Description
Sugar Pine High Quailty Maceration Essential Oil
Pinus lambertiana
Known as King of Pine and Conifers
10ml
Herbalist Wildcrafted and Artisan Handcrafted
Oregon USA
Made from fresh Resin/Sap and whatever small wood pieces come with the resin clumps during harvest.
Aroma: Sweet pine spiced cinnamon vanilla sugar cookie, with soft palo santo notes, and a piney spice citrus orange aroma. Simply gorgeous oil and extremely rare.
This oil is a pure maceration essential oil from Sugar Pine sap/resin that is place into lightly and slowly warmed Coconut oil and Jojoba oil for a longer shelf life and when cool it will be macerated for a full 50 days. The resin completely dissolves and leaves all the wood pieces floating.
Then at the end of the 30 days process The oil is checked and whatever wood is in the resin will float to the top we would allow the wood to sit for another 20 more days so this maceration essential oil has infused for a total of 50 days. The wood would release its color of a yellow to soft amber color which we also think gives the oil a deeper aroma and character.
Whole small and large essential oil molecules are captured with the complete healing constituents and aroma profile which smells much like a sweet piney citrus orange, with soft like Palo Santo notes, and a lightly spiced cinnamon vanilla sugar cookie aroma.
This ancient technique is how essential oils were done long before steam and hydro-distillation were discovered. It took a highly skilled and trained apothecary with a keen sense of smell to detect when it was truly ready for use.
The species name Pinus lambertiana honors the British botanist, Aylmer Bourke Lambert (1761-1842), who illustrated a folio of all the conifers known at the time.
Sugar Pine is valued by many herbalists as the king of conifers. Pine is a healer, a perfumer, and an incense maker. Native Americans ate the sap as a sweetener and preferred it to maple and other sweet saps. Native Americans collected and ate the large, nutritious seeds and the irregular resin exudate.
Native Americans used the sugar pine’s large, nutritious seeds for food and its sweet sap as a treat. It was also used as a remedy to treat stomach gas, loosen the bowels, or mixed with milk as drops for sore eyes. The “nuts” (seeds) were used as beads in jewelry. The sugar alcohol, pinitol, the sweet in sugar pine, is under investigation for possible insulin-sensitizing and muscle-building properties. Soybeans are a modern commercial source.

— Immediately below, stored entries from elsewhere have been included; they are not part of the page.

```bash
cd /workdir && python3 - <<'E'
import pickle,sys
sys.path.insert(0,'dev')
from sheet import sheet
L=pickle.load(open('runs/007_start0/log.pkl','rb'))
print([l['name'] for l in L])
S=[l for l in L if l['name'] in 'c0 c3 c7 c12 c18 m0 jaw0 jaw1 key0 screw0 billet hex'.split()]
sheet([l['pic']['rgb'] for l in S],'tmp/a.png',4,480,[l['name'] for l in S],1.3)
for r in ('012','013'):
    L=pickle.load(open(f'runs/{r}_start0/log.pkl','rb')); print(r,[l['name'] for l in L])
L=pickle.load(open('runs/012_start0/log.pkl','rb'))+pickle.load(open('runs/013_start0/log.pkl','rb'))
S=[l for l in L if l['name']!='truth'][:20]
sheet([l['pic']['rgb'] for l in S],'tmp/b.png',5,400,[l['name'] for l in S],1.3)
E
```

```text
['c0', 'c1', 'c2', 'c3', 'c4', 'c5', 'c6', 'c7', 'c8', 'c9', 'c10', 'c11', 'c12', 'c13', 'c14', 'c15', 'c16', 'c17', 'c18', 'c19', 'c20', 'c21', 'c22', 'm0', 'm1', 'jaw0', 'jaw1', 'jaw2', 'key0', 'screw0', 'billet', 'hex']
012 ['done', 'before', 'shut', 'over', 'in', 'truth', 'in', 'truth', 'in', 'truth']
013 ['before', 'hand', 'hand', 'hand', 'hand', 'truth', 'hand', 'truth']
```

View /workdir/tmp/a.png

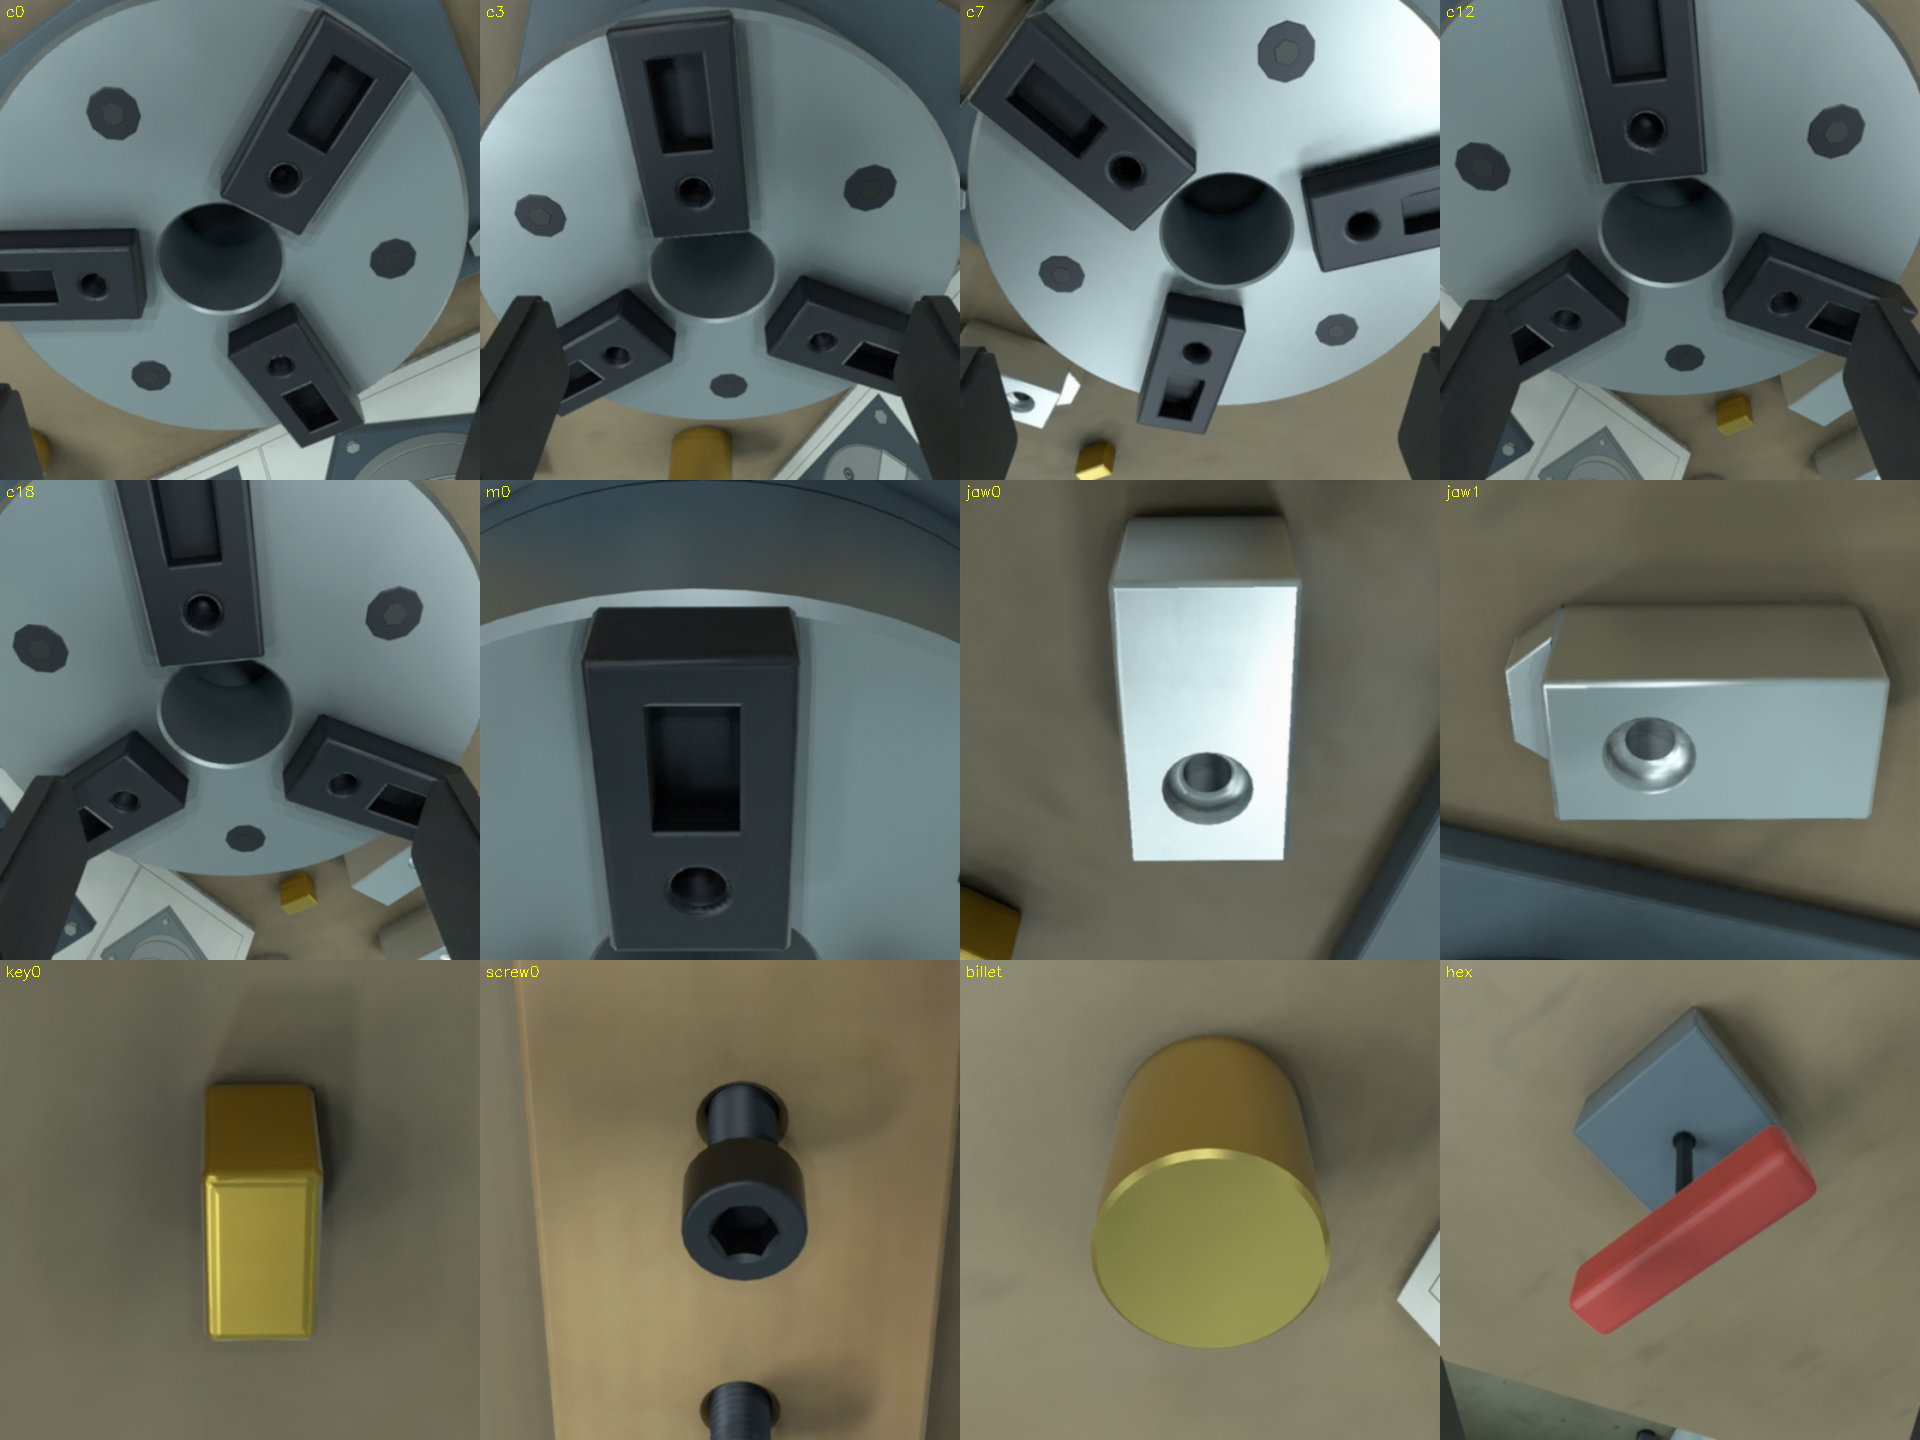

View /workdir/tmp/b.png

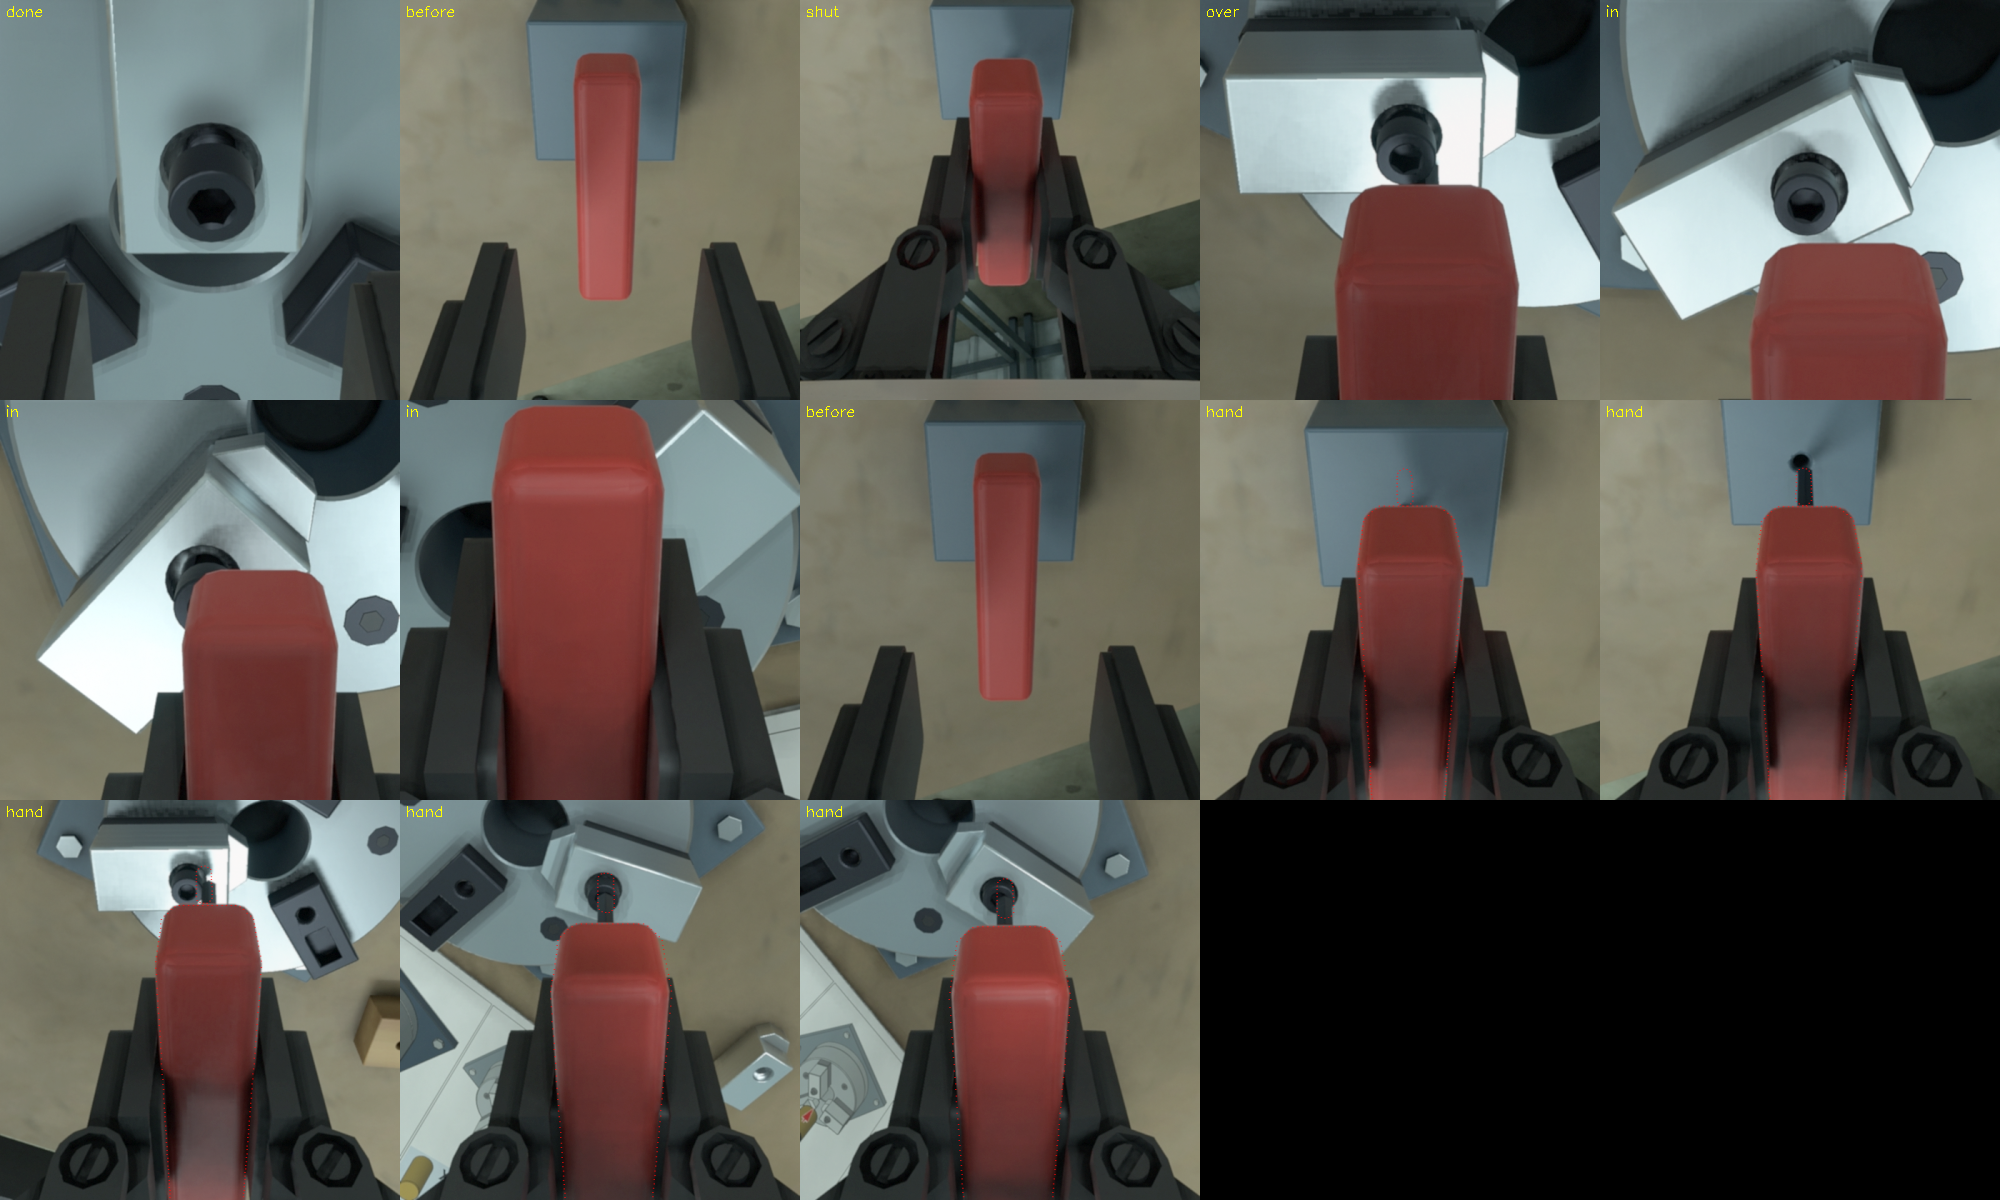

The sap and resin are sweet, thus the common name. In the late 1800s, the sugar maple industry was looking to monopolize the tree’s treasure, but thankfully the locals would not allow it. Sugar pines grow along the west slope of the Cascade Mountains from the north-central Cascades of Oregon, south through the Siskiyou, Klamath, and Sierra Nevada mountains, to an isolated population in the mountains of Baja California Norte, Mexico. Early botanist David Douglas named the sugar pine in 1827 to honor British pine expert Aylmer Bourke Lambert (1761-1842)
This resin was gathered from remote areas in Oregon that border Northern California we love to stick your nose into a crevice of the bark and breathe in the warm sugar cookie aroma. We forge for this resin by climbing the Cumberland Gorge mossy hills, moving through remote forest areas of Klamath Falls, and yes we even forged our family-owned remote property in Ashland Oregon for such treasures to bring to you.
This wildcrafted resin is harvested within 24-48 hours before we begin our process of maceration because the fresher the resin is the better aroma and clarity of the oil. When it becomes semi-solid lightly warm the resin to soften again. It may even have a little of the Sugar Pine oil in it because the resin is that fresh.
This is Oregon Sugar Pine and is the same species as the California Sugar Pine. I forged for around 10lbs or so before moving from the state of Oregon. Today relatives who are also herbalists will forge for us somewhere between 5 to 10lbs of resin and ship it overnight to us.
USES: Incorporate into healing balms, creams, and lotions. Blend with Frankincense resins or with myrrh resins oils, used as a sealant on art projects or instruments, and great for smudges or incense sticks or in a tea light oil burner. The uses are endless!
Isaiah 41:19 ESV
I will put in the wilderness the cedar, the acacia, the myrtle, and the olive. I will set in the desert the cypress, the plane and the pine together,
Isaiah 55:13 ESV
Instead of the thorn shall come up the cypress; instead of the brier shall come up the myrtle; and it shall make a name for the Lord, an everlasting sign that shall not be cut off.”